The SMFL sees many types of substrates and materials. Some pose cross-contamination threats.
We detail here the specifics on processing certain materials in the SMFL.
All tools in the SMFL have a list of accepted materials. If your material/substrate is not on the accepted list for the tool, you may not run it.
Generally Accepted Materials
- This includes Tungsten, Molybdenum, Tantalum, (and Titanium)
- These metals have very high melting points and are generally very stable.
- They are allowed in most equipment with a few exceptions (MOS RCA Bench, Gate Oxide Tube)
Wikipedia entry on refractory metals
- Aluminum is a commonly deposited metal in the SMFL. This includes Al/Si alloys as well.
- Substrates with Al should not be taken above 600C
- Substrates with Al or that have had Al should not be processed in the MOS RCA Bench or processed in Tubes 1, 4, or 6
- Aluminum contamination from RCA cleaning baths has been shown to have detrimental effects on thin gate oxides.
Copper is very mobile in silicon at lower temperatures and can cause serious degradation of device properties.
- Carrier lifetimes are greatly reduced and gate oxides break down sooner at low levels of copper contamination.
- Copper can even be deposited on wafers through baths such as HF. It can then make its way into high temperature furnaces and contaminate the quartzware and even the heating coils where it then contaminates other wafers on an ongoing basis.
- Copper is in a high contamination threat class of materials and as such is tightly controlled in the SMFL.
- Chemicals used to etch copper films may not be poured down the lab drains - please contact the SMFL staff before you etch your copper film for a dedicated waste container.
Users wishing to process copper in the SMFL should contact the staff and present a detailed process flow.
- Substrates with copper are allowed in very few tools and your process must be discussed before you start any work.
- Ramappa, D. A., W. B. Henley. "Effects of Copper Contamination in Silicon on Thin Oxide Breakdown." J. Electrochem. Soc., Volume 146, Issue 6, pp. 2258-2260 (1999).
- Jeon, J. S., S. Raghavan and H. G. Parksb. "Electrochemical Investigation of Copper Contamination on Silicon Wafers from HF Solutions." J. Electrochem. Soc., Volume 143, Issue 9, pp. 2870-2875 (1996).
Gold is similar to copper in that it can be deposited on wafers through baths such as HF. It can then make its way into high temperature furnaces and contaminate the quartzware and even the heating coils where it then contaminates other wafers on an ongoing basis.
- Gold is used in semiconductor processing, it is used to make fast switching devices, it is used for contacts and it has found uses in biological applications.
- Gold introduces deep traps which act as recombination centers for electron/hole pairs which shut off the current in the device quickly. It comes at the expense of increased leakage, low breakdowns, and poor low current performance.
- Gold diffusivity is very high in silicon at lower temperatures.
Users wishing to process gold in the SMFL should contact the staff and present a detailed process flow.
- Substrates with gold are allowed in very few tools and your process must be discussed before you start any work.
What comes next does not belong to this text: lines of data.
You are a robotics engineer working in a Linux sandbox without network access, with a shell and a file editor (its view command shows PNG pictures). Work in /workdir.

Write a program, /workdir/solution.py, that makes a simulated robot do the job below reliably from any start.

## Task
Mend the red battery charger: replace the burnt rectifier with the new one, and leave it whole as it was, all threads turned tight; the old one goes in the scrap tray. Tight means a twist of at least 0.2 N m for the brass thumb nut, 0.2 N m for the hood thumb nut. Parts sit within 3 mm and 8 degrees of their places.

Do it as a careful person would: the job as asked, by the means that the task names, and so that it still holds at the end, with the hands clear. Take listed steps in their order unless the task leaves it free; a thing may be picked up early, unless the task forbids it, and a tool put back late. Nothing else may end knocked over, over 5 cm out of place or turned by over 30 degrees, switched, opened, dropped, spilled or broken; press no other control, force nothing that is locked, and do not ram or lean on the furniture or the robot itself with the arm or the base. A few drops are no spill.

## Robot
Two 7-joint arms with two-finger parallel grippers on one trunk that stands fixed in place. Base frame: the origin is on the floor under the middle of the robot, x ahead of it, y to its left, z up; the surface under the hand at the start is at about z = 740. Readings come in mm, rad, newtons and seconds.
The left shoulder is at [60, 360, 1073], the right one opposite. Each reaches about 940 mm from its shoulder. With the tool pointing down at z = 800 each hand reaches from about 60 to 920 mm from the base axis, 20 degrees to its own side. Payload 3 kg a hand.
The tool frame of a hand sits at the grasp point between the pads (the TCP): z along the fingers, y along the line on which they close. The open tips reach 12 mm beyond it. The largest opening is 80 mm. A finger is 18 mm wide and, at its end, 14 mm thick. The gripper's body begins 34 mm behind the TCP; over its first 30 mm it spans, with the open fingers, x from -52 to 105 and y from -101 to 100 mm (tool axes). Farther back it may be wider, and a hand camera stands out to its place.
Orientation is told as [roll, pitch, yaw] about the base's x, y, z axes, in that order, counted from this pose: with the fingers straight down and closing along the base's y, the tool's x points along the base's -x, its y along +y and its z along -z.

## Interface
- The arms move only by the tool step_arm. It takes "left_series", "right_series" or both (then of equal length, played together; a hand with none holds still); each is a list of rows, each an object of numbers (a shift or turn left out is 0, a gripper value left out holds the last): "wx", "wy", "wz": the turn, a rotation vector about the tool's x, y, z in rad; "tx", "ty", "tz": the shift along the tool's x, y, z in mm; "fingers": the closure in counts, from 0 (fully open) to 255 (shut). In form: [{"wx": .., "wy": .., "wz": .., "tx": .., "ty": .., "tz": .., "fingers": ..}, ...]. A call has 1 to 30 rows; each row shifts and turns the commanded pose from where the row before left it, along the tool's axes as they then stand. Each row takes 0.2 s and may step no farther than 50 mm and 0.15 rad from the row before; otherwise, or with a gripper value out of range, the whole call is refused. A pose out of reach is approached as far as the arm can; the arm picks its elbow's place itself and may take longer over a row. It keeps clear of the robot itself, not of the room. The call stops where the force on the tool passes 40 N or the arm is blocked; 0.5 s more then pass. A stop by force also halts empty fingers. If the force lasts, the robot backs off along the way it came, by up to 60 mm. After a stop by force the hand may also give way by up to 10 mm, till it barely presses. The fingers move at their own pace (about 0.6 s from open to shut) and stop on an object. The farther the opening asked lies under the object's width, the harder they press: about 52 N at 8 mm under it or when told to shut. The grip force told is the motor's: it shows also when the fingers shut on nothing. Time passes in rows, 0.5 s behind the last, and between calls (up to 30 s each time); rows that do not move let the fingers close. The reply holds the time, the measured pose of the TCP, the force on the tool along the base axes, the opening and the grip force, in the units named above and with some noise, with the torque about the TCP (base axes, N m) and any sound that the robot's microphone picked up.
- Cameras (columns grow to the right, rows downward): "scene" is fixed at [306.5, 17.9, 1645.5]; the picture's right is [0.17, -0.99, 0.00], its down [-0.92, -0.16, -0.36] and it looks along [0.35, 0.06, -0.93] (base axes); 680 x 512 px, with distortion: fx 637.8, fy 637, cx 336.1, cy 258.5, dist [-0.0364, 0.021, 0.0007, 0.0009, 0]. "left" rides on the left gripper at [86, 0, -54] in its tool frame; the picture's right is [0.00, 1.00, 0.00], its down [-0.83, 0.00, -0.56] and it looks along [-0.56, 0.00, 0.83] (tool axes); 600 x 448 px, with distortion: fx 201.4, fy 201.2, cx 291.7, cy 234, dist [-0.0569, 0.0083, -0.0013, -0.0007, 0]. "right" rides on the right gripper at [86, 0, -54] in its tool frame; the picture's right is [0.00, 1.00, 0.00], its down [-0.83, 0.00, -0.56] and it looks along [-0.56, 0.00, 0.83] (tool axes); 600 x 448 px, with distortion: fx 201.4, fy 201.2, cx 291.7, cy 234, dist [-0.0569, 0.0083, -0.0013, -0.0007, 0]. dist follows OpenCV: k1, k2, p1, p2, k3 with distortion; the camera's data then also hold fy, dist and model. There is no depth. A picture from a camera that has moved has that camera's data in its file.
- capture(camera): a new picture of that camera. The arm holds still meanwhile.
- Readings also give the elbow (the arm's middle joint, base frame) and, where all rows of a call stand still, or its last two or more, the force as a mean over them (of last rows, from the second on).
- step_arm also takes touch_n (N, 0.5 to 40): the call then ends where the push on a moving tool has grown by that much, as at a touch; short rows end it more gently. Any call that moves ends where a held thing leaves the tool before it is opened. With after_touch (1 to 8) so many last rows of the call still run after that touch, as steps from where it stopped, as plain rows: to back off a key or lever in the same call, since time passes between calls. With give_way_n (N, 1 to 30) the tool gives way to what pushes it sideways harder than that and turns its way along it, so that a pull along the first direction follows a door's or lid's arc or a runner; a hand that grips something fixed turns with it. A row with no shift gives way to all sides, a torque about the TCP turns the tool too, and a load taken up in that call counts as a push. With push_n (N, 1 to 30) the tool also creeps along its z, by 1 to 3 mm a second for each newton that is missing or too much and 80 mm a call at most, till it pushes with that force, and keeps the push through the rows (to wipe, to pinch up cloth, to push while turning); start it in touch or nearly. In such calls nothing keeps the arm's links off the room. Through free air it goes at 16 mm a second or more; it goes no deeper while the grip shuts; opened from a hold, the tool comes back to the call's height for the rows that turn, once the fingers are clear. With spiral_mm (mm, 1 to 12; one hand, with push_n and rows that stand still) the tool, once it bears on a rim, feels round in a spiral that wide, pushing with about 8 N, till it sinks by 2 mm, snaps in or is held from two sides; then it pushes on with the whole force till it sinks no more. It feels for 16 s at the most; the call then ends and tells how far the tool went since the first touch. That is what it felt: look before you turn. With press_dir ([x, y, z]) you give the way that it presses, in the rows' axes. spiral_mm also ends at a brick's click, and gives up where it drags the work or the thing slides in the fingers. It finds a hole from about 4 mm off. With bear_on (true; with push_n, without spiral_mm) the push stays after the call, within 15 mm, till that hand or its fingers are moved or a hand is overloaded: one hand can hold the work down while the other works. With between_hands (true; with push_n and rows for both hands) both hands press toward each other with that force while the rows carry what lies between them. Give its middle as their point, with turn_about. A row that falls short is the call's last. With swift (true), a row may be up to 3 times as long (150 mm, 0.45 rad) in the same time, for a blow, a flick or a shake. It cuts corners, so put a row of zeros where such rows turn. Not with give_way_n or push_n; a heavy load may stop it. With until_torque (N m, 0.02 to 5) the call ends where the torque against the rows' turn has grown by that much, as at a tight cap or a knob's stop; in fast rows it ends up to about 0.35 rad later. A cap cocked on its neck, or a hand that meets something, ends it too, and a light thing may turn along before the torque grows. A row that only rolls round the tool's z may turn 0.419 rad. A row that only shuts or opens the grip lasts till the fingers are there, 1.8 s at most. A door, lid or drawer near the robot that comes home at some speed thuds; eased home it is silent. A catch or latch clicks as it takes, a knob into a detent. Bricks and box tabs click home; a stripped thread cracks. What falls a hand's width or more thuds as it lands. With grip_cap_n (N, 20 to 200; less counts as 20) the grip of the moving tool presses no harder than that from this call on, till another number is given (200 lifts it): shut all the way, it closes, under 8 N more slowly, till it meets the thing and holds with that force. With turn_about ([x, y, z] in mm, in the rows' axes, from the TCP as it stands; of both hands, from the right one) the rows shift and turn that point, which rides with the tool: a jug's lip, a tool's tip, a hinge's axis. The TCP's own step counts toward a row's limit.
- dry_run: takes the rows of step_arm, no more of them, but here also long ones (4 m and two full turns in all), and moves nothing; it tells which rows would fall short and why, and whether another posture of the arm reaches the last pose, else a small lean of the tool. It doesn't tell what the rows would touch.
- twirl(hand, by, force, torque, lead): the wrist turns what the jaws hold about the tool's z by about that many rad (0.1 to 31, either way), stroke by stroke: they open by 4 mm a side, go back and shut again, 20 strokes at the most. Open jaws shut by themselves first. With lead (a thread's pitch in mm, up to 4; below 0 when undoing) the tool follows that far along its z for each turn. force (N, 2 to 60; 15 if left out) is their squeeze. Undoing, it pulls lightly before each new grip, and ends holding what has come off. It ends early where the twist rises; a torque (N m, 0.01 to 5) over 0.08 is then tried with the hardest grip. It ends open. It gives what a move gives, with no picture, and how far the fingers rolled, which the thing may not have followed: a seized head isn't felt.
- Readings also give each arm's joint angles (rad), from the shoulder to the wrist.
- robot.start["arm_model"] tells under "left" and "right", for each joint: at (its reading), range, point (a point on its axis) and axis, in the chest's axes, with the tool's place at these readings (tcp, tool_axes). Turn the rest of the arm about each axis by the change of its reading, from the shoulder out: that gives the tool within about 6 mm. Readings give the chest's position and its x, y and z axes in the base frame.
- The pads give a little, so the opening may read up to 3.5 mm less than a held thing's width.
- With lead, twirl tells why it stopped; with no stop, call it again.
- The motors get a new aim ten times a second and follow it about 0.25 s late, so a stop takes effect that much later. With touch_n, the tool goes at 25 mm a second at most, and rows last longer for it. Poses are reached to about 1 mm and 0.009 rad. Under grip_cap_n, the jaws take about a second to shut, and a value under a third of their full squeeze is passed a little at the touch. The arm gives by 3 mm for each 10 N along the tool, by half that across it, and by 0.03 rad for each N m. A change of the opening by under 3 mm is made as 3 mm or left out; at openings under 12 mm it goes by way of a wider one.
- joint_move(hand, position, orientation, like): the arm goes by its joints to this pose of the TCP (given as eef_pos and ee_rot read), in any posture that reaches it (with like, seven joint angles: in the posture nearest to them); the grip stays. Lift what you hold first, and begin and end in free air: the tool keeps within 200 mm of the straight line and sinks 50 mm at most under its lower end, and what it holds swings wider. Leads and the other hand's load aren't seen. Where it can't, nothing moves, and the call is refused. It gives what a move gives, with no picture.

High Vapor Pressure Materials
- These are metals that are not allowed in our standard PVD systems. We do have one system that is used to deposit zinc.
- They have vapor pressures high enough at lower temperatures that once they are in a PVD system - they will continually re-deposit on subsequent substrates.
- These materials are restricted in what tools they may be processed in. Please contact the staff and present a detailed process flow.
- As both Gallium and Arsenic are silicon dopants, these substrates are generally processed separately. This is especially true for any wet chemical processing.
- It is especially important that no arsenic etchants go into our neutralization system, they must be bottled up and disposed of with our waste contractor.